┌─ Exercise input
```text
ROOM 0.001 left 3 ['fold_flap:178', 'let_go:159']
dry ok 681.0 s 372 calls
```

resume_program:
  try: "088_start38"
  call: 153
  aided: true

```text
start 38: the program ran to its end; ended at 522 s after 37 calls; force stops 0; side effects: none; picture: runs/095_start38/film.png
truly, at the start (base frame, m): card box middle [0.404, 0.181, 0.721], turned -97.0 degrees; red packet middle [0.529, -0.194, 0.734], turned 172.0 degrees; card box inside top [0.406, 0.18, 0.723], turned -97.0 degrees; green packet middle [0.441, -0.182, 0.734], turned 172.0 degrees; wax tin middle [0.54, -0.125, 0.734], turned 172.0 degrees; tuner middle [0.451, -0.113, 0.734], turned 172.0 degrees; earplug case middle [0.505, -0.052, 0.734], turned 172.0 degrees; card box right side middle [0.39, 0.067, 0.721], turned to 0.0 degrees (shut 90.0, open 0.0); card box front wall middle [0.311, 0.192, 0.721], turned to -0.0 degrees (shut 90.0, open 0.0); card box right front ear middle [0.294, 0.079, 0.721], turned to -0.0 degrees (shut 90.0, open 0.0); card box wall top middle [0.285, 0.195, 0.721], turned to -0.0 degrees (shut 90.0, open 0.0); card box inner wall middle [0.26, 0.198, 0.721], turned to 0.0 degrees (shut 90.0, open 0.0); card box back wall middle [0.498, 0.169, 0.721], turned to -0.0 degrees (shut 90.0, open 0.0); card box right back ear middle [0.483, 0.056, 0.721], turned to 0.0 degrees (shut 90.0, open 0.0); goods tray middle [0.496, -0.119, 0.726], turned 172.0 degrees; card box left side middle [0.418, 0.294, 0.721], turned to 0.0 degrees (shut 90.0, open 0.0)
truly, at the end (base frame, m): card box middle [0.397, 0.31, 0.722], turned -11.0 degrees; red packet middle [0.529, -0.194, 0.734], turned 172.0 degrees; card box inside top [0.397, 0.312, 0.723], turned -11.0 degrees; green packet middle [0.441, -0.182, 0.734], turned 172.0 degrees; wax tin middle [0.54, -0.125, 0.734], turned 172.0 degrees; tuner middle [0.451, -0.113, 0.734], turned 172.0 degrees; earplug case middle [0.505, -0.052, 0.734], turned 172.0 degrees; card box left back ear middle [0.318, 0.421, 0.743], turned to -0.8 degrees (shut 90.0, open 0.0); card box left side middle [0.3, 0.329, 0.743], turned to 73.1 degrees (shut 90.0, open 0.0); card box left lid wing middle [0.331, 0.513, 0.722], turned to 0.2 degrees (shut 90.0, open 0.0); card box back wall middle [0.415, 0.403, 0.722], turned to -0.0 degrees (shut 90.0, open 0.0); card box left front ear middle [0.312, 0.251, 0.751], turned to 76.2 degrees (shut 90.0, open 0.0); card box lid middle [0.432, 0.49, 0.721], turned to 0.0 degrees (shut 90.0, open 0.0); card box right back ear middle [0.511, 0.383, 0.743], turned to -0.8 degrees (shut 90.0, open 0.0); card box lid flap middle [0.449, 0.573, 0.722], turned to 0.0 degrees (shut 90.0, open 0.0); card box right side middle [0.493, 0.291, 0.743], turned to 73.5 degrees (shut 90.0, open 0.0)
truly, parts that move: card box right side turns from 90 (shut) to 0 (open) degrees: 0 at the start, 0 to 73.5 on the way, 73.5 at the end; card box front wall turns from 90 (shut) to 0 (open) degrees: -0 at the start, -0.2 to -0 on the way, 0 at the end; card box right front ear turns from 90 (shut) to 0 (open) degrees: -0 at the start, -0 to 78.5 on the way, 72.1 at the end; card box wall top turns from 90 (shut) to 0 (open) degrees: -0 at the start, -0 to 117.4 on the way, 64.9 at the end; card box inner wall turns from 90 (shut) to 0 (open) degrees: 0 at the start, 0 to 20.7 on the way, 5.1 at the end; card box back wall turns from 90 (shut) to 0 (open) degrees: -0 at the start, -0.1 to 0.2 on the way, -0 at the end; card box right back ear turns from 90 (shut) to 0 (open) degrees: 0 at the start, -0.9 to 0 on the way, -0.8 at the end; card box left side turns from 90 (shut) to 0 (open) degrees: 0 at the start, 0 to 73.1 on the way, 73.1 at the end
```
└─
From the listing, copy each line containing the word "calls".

dry ok 681.0 s 372 calls
start 38: the program ran to its end; ended at 522 s after 37 calls; force stops 0; side effects: none; picture: runs/095_start38/film.png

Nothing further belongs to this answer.